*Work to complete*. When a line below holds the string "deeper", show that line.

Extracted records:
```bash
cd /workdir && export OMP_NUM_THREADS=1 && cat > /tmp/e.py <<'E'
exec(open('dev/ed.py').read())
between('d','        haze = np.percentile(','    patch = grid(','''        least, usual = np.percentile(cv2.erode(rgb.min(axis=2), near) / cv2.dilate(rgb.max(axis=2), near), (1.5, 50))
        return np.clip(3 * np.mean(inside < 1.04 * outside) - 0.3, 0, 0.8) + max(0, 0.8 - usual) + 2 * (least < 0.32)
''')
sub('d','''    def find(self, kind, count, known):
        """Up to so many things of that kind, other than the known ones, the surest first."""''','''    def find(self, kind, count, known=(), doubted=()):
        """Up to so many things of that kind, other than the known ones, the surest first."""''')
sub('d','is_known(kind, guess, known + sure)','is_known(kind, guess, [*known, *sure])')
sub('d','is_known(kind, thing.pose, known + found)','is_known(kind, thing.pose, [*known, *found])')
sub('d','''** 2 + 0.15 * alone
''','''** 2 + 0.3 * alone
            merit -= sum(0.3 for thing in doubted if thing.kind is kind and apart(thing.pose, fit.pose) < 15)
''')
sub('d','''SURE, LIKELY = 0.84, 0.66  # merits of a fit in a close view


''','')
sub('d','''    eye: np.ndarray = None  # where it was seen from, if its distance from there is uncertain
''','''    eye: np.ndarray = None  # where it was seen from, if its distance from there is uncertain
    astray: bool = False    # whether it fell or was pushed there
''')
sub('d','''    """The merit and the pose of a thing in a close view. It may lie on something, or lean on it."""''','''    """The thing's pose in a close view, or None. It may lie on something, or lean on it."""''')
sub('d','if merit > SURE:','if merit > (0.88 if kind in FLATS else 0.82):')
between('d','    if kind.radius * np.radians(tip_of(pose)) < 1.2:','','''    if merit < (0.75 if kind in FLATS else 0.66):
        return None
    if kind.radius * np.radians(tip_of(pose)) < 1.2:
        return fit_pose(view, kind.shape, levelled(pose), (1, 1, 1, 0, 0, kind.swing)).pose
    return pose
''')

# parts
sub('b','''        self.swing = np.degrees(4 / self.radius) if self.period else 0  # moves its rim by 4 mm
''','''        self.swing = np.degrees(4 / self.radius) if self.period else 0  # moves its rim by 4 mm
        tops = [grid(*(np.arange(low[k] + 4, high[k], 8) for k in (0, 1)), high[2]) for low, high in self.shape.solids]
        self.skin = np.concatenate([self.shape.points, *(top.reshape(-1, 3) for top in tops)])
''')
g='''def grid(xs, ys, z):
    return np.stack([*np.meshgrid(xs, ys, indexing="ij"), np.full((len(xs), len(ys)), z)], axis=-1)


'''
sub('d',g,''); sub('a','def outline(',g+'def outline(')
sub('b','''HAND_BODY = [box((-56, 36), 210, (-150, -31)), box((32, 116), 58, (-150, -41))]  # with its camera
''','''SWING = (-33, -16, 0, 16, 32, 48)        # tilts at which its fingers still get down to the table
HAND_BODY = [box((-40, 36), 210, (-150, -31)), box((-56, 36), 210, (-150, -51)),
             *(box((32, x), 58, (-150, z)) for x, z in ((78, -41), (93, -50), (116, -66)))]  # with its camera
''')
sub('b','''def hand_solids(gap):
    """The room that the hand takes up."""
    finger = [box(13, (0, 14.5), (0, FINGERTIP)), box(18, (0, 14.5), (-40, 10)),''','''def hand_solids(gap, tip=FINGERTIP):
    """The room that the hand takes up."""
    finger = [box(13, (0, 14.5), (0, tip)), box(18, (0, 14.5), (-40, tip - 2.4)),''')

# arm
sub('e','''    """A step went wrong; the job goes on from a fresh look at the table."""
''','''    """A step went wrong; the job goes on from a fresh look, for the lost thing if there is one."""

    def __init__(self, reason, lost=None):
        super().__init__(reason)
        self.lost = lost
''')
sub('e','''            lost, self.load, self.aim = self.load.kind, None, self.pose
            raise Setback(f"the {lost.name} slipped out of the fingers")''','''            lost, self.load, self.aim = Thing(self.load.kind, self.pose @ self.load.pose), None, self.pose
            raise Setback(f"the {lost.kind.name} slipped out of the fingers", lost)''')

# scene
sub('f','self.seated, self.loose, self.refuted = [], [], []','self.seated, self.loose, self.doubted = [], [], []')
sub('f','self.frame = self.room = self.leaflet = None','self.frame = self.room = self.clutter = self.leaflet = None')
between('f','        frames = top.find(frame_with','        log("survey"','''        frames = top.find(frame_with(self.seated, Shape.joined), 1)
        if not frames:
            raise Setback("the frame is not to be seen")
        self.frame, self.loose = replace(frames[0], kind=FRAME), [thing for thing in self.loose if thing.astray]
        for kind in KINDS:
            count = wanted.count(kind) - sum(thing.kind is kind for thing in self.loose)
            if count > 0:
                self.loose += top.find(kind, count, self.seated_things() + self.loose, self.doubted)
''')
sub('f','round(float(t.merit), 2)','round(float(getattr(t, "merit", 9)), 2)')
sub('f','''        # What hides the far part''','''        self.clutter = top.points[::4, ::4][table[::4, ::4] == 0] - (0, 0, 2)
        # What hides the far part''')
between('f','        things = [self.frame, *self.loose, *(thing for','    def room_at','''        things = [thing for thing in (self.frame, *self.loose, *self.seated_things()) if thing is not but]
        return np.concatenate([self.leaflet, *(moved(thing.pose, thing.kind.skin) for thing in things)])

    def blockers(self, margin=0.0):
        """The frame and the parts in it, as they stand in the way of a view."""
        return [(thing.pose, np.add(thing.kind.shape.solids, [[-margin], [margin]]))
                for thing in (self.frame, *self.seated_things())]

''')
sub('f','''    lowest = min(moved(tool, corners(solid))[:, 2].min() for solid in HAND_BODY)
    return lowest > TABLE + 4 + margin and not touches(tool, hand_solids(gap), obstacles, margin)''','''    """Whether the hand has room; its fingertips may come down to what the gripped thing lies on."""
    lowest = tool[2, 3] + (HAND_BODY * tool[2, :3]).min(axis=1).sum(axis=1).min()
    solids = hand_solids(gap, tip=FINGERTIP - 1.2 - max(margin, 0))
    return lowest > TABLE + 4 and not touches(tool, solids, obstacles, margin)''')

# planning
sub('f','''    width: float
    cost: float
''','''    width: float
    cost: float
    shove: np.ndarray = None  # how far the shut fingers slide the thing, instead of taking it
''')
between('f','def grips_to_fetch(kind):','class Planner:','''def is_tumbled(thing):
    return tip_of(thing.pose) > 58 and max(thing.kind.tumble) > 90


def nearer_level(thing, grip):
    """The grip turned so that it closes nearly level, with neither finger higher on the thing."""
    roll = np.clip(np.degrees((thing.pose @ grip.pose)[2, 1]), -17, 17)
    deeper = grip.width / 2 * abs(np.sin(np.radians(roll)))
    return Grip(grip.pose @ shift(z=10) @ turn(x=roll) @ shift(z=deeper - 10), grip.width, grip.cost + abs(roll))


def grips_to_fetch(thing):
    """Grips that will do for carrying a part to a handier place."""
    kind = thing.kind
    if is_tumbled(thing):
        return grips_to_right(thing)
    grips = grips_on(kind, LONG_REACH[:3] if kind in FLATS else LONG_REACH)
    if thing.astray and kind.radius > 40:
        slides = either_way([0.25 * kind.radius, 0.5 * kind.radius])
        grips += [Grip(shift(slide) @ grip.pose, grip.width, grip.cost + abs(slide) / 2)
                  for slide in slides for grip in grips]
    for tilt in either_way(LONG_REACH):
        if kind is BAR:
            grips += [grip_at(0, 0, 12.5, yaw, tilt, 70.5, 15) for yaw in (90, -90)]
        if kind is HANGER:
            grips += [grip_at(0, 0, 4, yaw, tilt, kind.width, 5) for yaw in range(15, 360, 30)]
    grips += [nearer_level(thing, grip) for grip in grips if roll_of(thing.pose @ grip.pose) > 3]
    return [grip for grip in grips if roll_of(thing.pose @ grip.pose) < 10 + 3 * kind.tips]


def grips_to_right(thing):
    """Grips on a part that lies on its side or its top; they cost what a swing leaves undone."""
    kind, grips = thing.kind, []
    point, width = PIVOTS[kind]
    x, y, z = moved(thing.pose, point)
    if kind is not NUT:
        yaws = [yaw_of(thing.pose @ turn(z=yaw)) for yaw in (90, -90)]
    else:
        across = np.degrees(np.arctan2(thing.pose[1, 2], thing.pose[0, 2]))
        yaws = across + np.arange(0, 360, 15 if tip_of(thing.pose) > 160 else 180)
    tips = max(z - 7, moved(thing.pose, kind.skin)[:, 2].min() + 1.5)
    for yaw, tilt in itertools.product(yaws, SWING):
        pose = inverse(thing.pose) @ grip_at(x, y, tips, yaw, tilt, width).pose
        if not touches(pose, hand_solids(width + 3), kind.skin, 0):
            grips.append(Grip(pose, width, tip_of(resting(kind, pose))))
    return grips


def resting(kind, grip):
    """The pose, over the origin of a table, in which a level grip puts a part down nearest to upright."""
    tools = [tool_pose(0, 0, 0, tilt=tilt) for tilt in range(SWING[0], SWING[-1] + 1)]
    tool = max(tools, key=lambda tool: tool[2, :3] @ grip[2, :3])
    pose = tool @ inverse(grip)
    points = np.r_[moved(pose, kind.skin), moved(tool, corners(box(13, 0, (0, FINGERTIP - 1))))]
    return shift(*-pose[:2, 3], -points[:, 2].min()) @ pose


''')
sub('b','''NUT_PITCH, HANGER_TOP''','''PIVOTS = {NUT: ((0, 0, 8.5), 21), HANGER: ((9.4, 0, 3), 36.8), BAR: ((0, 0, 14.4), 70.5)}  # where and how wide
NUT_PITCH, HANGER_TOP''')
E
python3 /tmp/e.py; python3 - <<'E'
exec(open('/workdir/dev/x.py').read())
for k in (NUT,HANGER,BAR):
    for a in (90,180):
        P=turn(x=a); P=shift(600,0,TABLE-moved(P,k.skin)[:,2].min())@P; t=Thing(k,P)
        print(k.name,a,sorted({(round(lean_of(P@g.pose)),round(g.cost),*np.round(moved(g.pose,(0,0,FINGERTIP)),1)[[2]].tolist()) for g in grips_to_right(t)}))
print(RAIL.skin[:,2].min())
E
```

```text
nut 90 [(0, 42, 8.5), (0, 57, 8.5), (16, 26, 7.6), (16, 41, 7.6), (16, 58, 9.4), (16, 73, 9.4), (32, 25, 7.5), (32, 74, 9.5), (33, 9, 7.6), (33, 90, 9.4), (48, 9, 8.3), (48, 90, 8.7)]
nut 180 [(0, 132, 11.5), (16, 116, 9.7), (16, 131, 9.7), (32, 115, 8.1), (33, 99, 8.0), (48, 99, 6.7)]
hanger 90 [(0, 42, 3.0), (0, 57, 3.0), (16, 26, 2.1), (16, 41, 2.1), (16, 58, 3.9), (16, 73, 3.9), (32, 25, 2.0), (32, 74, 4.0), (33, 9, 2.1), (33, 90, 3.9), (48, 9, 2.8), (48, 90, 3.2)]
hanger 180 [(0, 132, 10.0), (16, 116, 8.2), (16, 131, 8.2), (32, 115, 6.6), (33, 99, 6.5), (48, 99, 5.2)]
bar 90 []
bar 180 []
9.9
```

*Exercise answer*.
    deeper = grip.width / 2 * abs(np.sin(np.radians(roll)))
    return Grip(grip.pose @ shift(z=10) @ turn(x=roll) @ shift(z=deeper - 10), grip.width, grip.cost + abs(roll))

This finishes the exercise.